New Jersey Rep. Rebecca Michelle “Mikie” Sherill (D-NJ) recently introduced legislation to increase funding for reentry services. The Improving Mental Healthcare in the Re-Entry System Act of 2024 would provide federal, state, and local services with $100 million a year in grant funding to improve economic, social, and health-based services for returning citizens.
If passed, the bill would expand its funding for reentry services to $140 million a year by 2029, representing a robust step by the federal government to empower returning citizens for optimal reentry outcomes.
Looking to D.C.-based efforts, transitional services have emerged to improve reentry experiences. According to the Department of Correction Programs and Case Management Website, when inmates make the transition from incarceration to reentry, DOC facilities offer a transitional assistance program, allowing inmates who anticipate release to live with others in a similar position, developing reentry plans with special emphasis on maintaining wellness and health.
Upon release, returning citizens in Washington, D.C. have access to resources from the Mayor’s Office on Returning Citizen Affairs. The READY Center offers returning citizens programming and services for up to six months after release. They provide these services along with the D.C. Department of Behavioral Health; but it is insufficient to provide regular care for returning citizens even when they are not in crisis.

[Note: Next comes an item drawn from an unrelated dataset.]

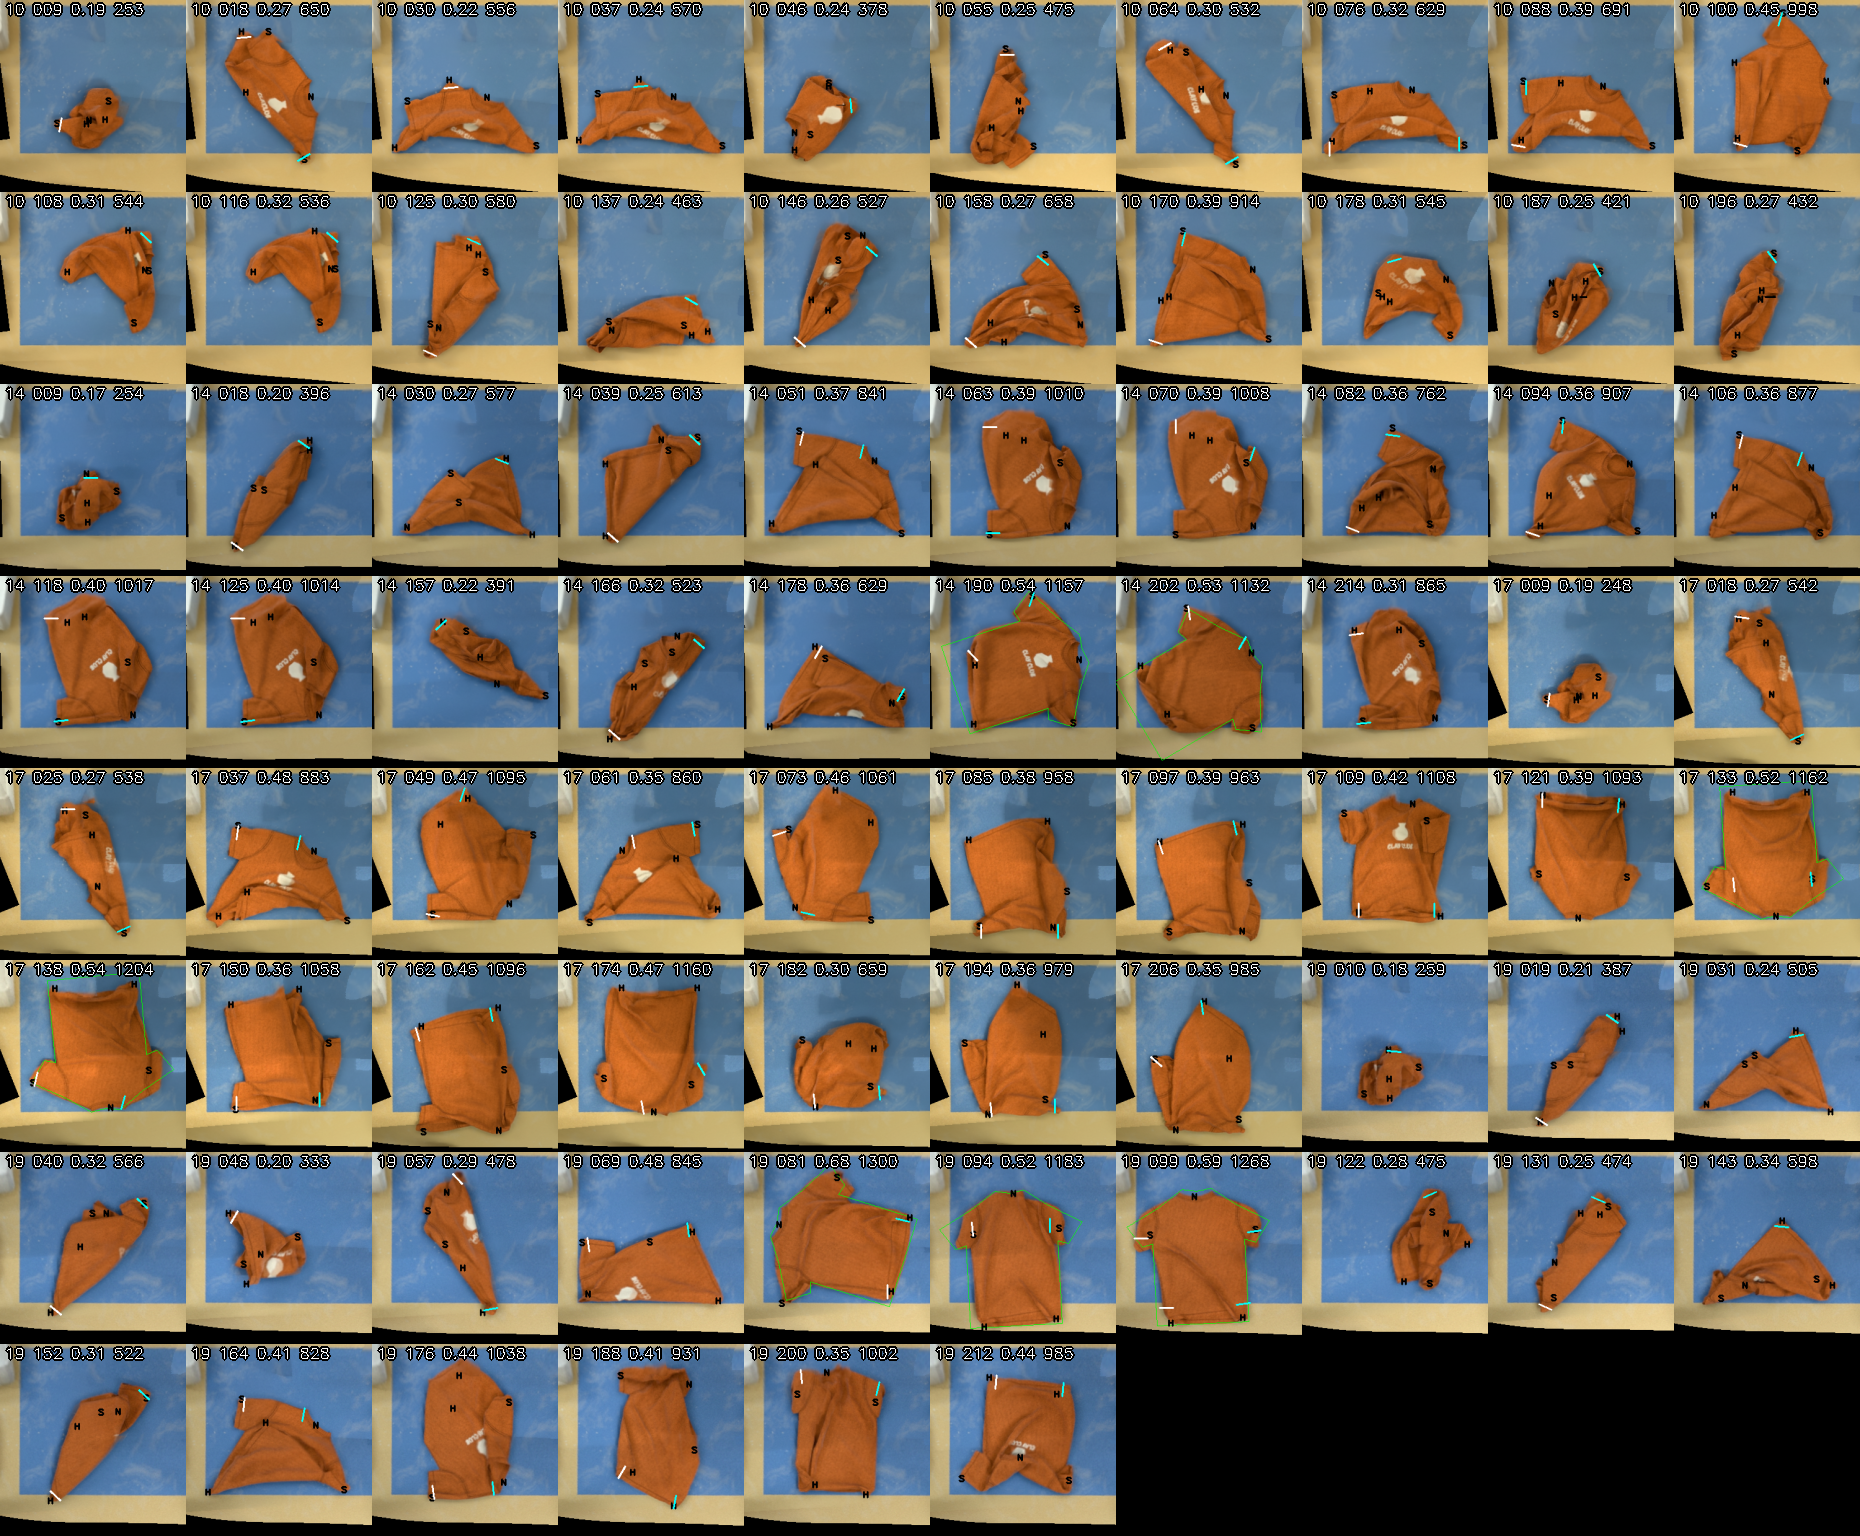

CORE DC, a government contract organization that supervises returning citizens through reentry, provides them medical and clinical services. Public health insurance and nonprofits in the D.C. area can provide acute care and fulfil needs, but gaps in services and access exist.
Better implementation and improvement in all communities is urgently needed. Around the country, a consistent lack of accessible services for people in crisis traversing the challenging landscape of reentry means isolation and atomization can take hold.
Policymakers, funders, non-profit leaders, justice and health advocates, communities and citizens need to work to increase funding and expand public awareness to bolster the capabilities of reentry services. Help for returning citizens’ healthcare must expand in order to better serve everyone.